Under the terms, EU car exports to the U.S. will now face a 15% duty, while U.S. vehicles will enter the EU duty-free, removing the bloc’s previous 10% levy. The U.S. will continue charging 15% on EU car parts, 25% on light commercial vehicles, and 50% on certain steel and aluminium imports. In return, the EU agreed to eliminate tariffs on U.S. industrial goods, ease restrictions on agricultural imports, and commit to large-scale purchases of U.S. energy and chips.

Von der Leyen said the compromise was necessary to prevent tariffs rising to 30% and avoid a trade war. “We continue to engage with the US to agree more tariff reductions, to identify more areas of cooperation, and to create more economic growth potential,” she said in a statement.

The German government welcomed the retroactive cut, saying it offered “planning security and lower costs for companies,” but noted tariffs remain a challenge. The German Association of the Automotive Industry (VDA) called the move significant but insufficient. “Reliable framework conditions are crucial for our companies. The extra burdens had put the industry under severe pressure,” VDA President Hildegard Müller said.

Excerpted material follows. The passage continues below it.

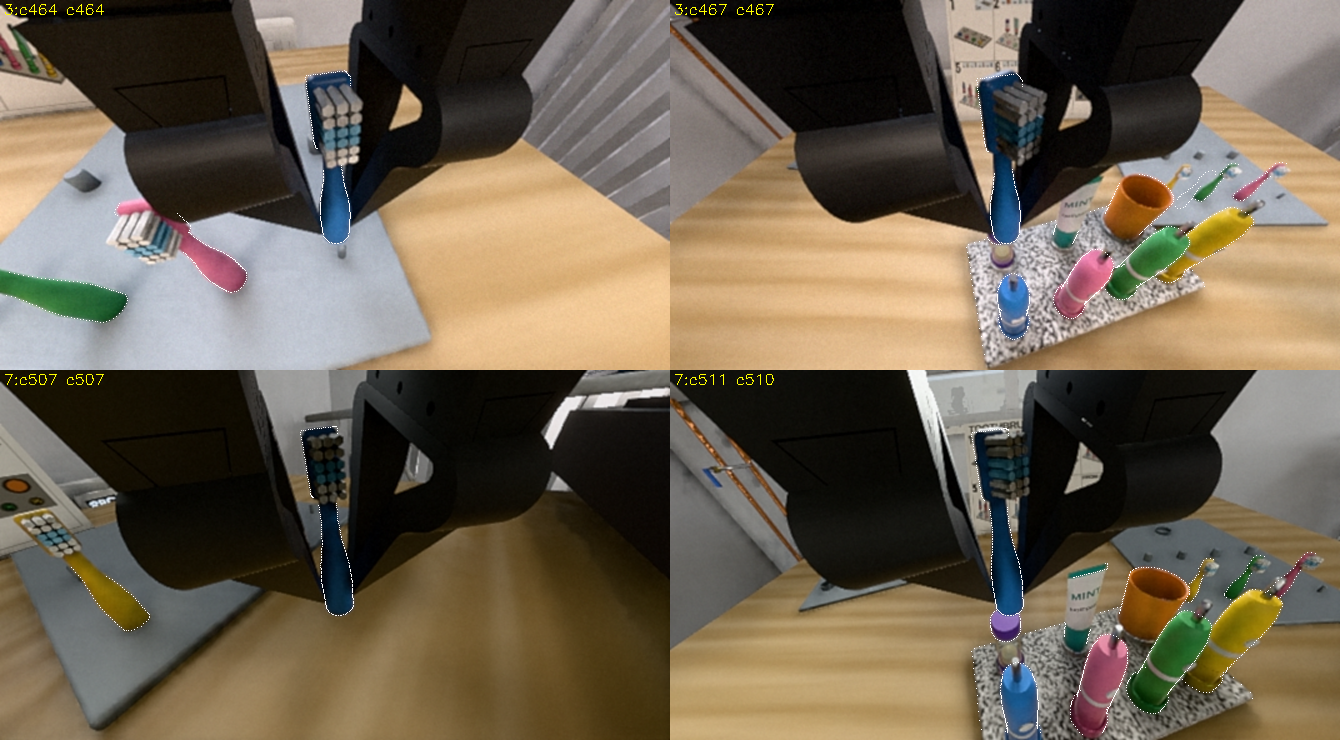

Müller added that the EU should push for further improvements in transatlantic trade, arguing that cooperation on regulation could “form the basis of a positive agenda.” She said the dispute also underlined the need for Europe to accelerate trade and raw materials agreements globally.

Despite the easing, industry analysts said European automakers still face headwinds in the U.S. market, where the expiration of federal tax credits for electric vehicles could dampen demand after a temporary boost in the third quarter.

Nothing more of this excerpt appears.